Here, the ALJ's conclusion is supported by substantial evidence in the record. First, as the ALJ noted, there was no suggestion in the record that Plaintiff had problems keeping herself safe, and the ALJ further observed that Plaintiff could perform certain daily activities without any identified safety problems. (AR 82.) Plaintiff's briefing has cited to no evidence indicating that the ALJ erred in this regard. Second, the ALJ pointed to the evidence in the record that Plaintiff arrived early or on time to her appointments for a consultative neurological examination and for a consultative psychological examination. (AR 82, citing AR 643, 901). The ALJ further stated that there was no evidence that Plaintiff had any significant problems attending doctors' appointments in a timely fashion or following the advice of healthcare providers. (AR 82.) Again, the cited evidence in the ALJ's decision substantially supports these findings.

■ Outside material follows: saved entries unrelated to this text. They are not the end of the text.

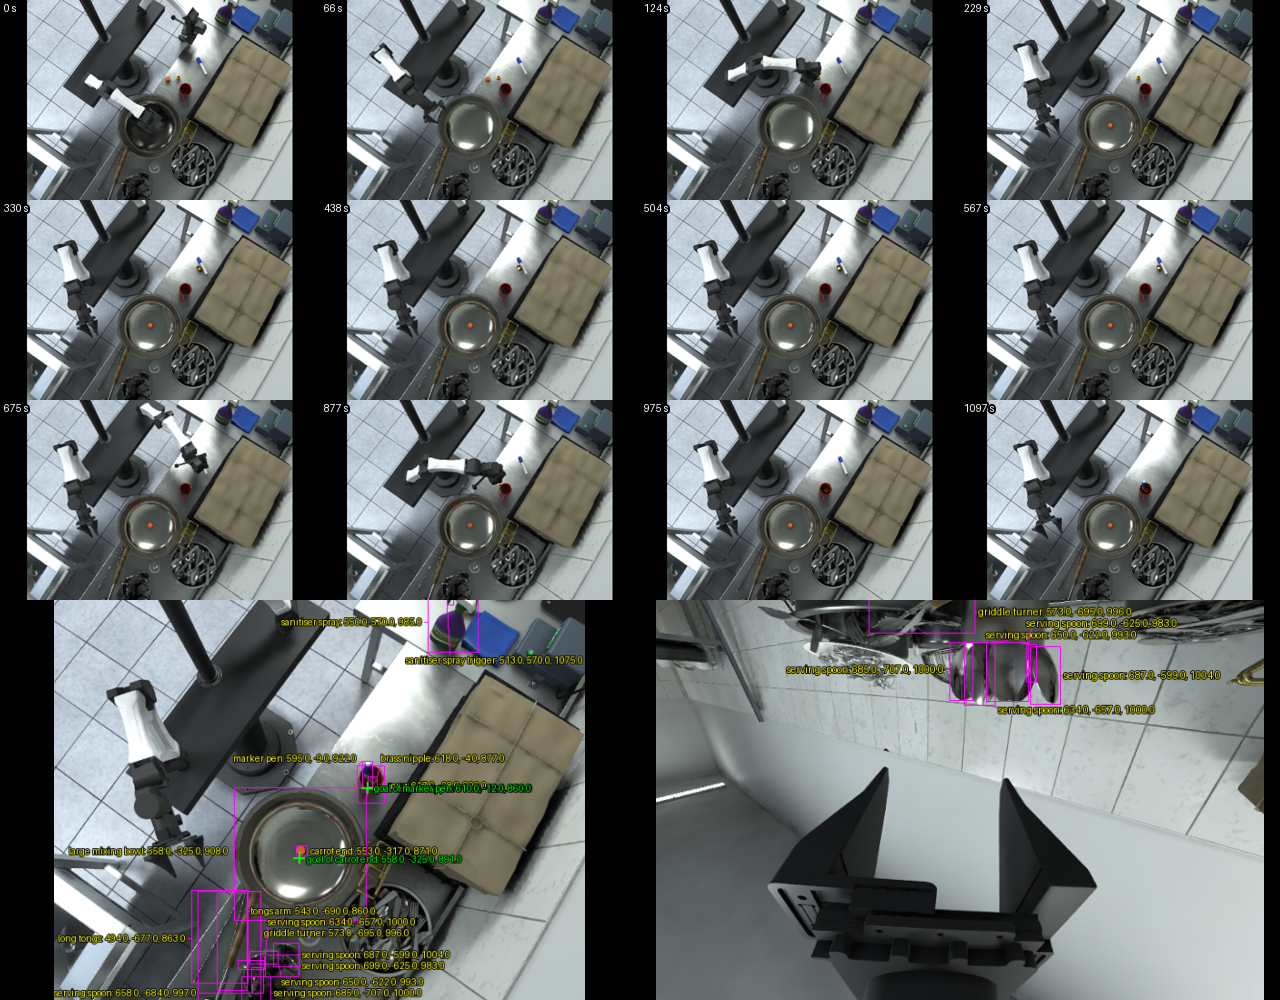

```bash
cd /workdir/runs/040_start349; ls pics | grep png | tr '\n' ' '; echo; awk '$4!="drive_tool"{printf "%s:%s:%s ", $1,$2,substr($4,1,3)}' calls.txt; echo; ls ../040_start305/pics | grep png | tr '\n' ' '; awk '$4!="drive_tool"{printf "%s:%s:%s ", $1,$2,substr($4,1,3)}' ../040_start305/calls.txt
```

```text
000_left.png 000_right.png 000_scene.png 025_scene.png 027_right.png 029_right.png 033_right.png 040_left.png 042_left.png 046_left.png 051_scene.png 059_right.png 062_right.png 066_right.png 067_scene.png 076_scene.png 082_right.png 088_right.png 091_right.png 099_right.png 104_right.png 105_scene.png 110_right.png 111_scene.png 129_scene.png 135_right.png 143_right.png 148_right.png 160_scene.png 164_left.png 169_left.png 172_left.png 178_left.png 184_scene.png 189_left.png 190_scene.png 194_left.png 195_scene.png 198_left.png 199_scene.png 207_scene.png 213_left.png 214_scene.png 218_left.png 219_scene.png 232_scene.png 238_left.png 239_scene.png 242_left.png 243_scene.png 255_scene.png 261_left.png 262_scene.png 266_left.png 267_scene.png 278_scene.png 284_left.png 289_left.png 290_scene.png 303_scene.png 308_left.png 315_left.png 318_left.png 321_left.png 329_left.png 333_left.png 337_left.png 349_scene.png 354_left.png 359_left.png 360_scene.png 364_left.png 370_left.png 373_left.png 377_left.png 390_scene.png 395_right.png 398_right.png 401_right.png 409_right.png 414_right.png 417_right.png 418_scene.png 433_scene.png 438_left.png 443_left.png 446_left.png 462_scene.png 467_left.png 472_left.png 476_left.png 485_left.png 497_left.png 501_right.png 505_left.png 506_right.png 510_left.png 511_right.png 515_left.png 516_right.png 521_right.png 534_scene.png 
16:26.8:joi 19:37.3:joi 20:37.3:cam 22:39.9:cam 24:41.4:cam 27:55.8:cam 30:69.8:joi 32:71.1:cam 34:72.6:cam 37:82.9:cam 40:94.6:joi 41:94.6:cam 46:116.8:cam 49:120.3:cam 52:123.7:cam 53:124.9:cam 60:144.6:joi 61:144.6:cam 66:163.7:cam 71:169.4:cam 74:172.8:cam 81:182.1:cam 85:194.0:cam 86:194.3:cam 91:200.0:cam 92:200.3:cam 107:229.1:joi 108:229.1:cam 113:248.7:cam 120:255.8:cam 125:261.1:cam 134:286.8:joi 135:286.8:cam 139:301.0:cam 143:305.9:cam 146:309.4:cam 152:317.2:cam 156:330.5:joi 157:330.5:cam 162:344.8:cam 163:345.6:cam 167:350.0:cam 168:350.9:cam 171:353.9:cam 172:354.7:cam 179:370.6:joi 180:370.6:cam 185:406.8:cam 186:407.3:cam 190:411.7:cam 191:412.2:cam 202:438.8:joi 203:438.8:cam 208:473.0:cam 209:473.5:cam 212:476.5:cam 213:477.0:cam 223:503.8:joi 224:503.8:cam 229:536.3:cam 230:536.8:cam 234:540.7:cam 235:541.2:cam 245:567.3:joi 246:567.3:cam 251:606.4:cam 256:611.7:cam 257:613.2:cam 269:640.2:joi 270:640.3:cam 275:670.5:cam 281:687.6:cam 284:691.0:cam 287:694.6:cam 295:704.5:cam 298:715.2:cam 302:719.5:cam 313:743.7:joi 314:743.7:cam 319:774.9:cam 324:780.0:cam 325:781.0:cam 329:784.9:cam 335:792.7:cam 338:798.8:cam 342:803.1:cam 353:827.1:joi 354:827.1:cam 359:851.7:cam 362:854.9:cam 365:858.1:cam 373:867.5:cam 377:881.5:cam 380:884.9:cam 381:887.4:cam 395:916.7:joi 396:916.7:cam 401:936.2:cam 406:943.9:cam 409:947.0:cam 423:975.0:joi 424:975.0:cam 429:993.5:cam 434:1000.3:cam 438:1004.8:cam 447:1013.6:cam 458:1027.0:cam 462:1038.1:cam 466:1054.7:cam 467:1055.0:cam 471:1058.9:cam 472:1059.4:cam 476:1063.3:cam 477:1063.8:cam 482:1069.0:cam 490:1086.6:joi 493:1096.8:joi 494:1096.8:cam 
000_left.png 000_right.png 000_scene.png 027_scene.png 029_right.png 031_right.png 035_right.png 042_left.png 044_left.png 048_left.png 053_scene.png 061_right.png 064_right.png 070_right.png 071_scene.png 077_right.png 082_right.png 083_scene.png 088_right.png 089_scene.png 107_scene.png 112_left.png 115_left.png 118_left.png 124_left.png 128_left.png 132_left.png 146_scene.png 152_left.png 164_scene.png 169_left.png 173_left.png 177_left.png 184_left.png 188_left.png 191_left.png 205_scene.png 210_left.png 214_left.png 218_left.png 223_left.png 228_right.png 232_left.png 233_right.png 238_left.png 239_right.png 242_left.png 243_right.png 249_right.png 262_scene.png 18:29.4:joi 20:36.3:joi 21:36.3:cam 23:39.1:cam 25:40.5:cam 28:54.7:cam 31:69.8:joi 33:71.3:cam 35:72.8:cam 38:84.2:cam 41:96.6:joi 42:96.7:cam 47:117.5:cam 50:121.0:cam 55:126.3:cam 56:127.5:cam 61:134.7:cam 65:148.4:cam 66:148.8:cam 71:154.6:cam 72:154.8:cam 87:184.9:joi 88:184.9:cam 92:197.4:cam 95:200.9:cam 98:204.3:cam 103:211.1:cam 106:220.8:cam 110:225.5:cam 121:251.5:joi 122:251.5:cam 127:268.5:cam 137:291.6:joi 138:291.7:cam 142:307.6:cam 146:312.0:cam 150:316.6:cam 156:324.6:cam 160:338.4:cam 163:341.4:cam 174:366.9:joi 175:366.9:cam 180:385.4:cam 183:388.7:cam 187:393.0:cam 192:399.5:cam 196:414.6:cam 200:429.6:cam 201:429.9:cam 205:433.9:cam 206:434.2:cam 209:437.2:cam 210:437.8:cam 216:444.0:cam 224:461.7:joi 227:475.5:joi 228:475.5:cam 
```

Plaintiff objects that the ALJ improperly characterized the record and points to function reports prepared by Plaintiff (AR 429-37) and Plaintiff's friend Marcela Perez. (AR 407-15.) As to Plaintiff's own function report, the ALJ considered Plaintiff's subjective symptom reports and concluded that the evidence did not support the subjective limitations set out in her written report and her testimony. (AR 83.) Plaintiff has not challenged this finding regarding her symptoms, and the ALJ could properly reject Dr. Chehrazi's opinion to the extent it was based on Plaintiff's self reports. See Tommasetti v. Astrue, 533 F.3d 1035, 1041 (9th Cir. 2008). With regard to the function report prepared by Ms. Perez, it states that Plaintiff's daughter drives her to doctor visits "most of the time" (AR 411), but does not indicate that this causes Plaintiff to miss appointments. As to parent conferences at school, Ms. Perez stated that Plaintiff needed to rest before going to the school (AR 412), but did not state any problem concerning safety or attendance. Ms. Perez also stated that Plaintiff's daughter drives Plaintiff to doctor visits, parent conferences and shopping. (AR 10.) But this need for transportation does not indicate that Plaintiff would have poor attendance or that she would have difficulty in following safety rules at work. Indeed, Ms. Perez reported that Plaintiff follows spoken instructions "well" and writes down written instructions on her calendar. (AR 412.) In addition, it was stated by Ms. Perez that Plaintiff gets along "great" with authority figures including bosses. (AR 413.) In short, Plaintiff has not pointed to any objective evidence contradicting the ALJ's conclusion regarding Dr. Chehrazi's opinion as to compliance with job rules such as safety and attendance.
For the foregoing reasons, IT IS ORDERED that Judgment be entered affirming the decision of the Commissioner and dismissing this action with prejudice.